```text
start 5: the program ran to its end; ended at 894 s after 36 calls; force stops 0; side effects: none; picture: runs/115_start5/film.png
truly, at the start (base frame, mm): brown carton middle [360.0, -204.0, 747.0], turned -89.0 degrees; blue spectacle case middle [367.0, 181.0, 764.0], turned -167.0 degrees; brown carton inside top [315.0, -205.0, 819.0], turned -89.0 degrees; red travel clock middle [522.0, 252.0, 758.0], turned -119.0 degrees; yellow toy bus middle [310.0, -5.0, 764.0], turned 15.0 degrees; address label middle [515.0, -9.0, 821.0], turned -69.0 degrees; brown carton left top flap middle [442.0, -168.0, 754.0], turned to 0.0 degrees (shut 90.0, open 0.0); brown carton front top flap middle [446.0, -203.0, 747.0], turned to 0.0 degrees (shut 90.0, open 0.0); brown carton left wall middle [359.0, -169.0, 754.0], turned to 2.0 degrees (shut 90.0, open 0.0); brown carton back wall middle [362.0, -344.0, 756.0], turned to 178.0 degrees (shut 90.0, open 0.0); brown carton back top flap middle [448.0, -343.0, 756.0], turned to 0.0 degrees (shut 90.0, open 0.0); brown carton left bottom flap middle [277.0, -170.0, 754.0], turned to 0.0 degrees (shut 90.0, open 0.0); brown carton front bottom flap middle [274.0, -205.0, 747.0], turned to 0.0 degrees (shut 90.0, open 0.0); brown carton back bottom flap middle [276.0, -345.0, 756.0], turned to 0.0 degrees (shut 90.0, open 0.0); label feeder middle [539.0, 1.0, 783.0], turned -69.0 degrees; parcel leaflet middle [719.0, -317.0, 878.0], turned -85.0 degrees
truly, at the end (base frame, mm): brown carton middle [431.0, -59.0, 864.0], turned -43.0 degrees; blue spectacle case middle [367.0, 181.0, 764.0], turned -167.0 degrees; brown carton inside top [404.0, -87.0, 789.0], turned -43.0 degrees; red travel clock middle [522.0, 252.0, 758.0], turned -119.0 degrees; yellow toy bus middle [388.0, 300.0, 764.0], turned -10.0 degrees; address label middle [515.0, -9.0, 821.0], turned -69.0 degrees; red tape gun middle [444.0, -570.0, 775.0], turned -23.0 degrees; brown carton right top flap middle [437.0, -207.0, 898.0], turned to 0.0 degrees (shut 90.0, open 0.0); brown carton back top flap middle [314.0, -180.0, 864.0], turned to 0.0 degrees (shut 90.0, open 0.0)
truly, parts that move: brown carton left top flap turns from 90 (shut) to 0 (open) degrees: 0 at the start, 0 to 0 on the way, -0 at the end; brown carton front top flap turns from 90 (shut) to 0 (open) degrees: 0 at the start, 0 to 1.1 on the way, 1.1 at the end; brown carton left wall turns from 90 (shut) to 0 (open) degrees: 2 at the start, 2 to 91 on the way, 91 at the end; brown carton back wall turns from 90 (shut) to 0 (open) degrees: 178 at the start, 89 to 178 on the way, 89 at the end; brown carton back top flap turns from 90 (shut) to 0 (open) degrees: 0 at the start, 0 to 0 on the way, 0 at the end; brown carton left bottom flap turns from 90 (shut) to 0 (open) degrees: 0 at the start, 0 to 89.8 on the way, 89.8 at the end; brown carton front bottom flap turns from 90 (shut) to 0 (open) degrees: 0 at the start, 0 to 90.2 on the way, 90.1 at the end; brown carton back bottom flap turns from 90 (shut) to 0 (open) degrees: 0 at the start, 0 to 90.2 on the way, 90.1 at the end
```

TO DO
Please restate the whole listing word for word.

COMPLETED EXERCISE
```text
start 5: the program ran to its end; ended at 894 s after 36 calls; force stops 0; side effects: none; picture: runs/115_start5/film.png
truly, at the start (base frame, mm): brown carton middle [360.0, -204.0, 747.0], turned -89.0 degrees; blue spectacle case middle [367.0, 181.0, 764.0], turned -167.0 degrees; brown carton inside top [315.0, -205.0, 819.0], turned -89.0 degrees; red travel clock middle [522.0, 252.0, 758.0], turned -119.0 degrees; yellow toy bus middle [310.0, -5.0, 764.0], turned 15.0 degrees; address label middle [515.0, -9.0, 821.0], turned -69.0 degrees; brown carton left top flap middle [442.0, -168.0, 754.0], turned to 0.0 degrees (shut 90.0, open 0.0); brown carton front top flap middle [446.0, -203.0, 747.0], turned to 0.0 degrees (shut 90.0, open 0.0); brown carton left wall middle [359.0, -169.0, 754.0], turned to 2.0 degrees (shut 90.0, open 0.0); brown carton back wall middle [362.0, -344.0, 756.0], turned to 178.0 degrees (shut 90.0, open 0.0); brown carton back top flap middle [448.0, -343.0, 756.0], turned to 0.0 degrees (shut 90.0, open 0.0); brown carton left bottom flap middle [277.0, -170.0, 754.0], turned to 0.0 degrees (shut 90.0, open 0.0); brown carton front bottom flap middle [274.0, -205.0, 747.0], turned to 0.0 degrees (shut 90.0, open 0.0); brown carton back bottom flap middle [276.0, -345.0, 756.0], turned to 0.0 degrees (shut 90.0, open 0.0); label feeder middle [539.0, 1.0, 783.0], turned -69.0 degrees; parcel leaflet middle [719.0, -317.0, 878.0], turned -85.0 degrees
truly, at the end (base frame, mm): brown carton middle [431.0, -59.0, 864.0], turned -43.0 degrees; blue spectacle case middle [367.0, 181.0, 764.0], turned -167.0 degrees; brown carton inside top [404.0, -87.0, 789.0], turned -43.0 degrees; red travel clock middle [522.0, 252.0, 758.0], turned -119.0 degrees; yellow toy bus middle [388.0, 300.0, 764.0], turned -10.0 degrees; address label middle [515.0, -9.0, 821.0], turned -69.0 degrees; red tape gun middle [444.0, -570.0, 775.0], turned -23.0 degrees; brown carton right top flap middle [437.0, -207.0, 898.0], turned to 0.0 degrees (shut 90.0, open 0.0); brown carton back top flap middle [314.0, -180.0, 864.0], turned to 0.0 degrees (shut 90.0, open 0.0)
truly, parts that move: brown carton left top flap turns from 90 (shut) to 0 (open) degrees: 0 at the start, 0 to 0 on the way, -0 at the end; brown carton front top flap turns from 90 (shut) to 0 (open) degrees: 0 at the start, 0 to 1.1 on the way, 1.1 at the end; brown carton left wall turns from 90 (shut) to 0 (open) degrees: 2 at the start, 2 to 91 on the way, 91 at the end; brown carton back wall turns from 90 (shut) to 0 (open) degrees: 178 at the start, 89 to 178 on the way, 89 at the end; brown carton back top flap turns from 90 (shut) to 0 (open) degrees: 0 at the start, 0 to 0 on the way, 0 at the end; brown carton left bottom flap turns from 90 (shut) to 0 (open) degrees: 0 at the start, 0 to 89.8 on the way, 89.8 at the end; brown carton front bottom flap turns from 90 (shut) to 0 (open) degrees: 0 at the start, 0 to 90.2 on the way, 90.1 at the end; brown carton back bottom flap turns from 90 (shut) to 0 (open) degrees: 0 at the start, 0 to 90.2 on the way, 90.1 at the end
```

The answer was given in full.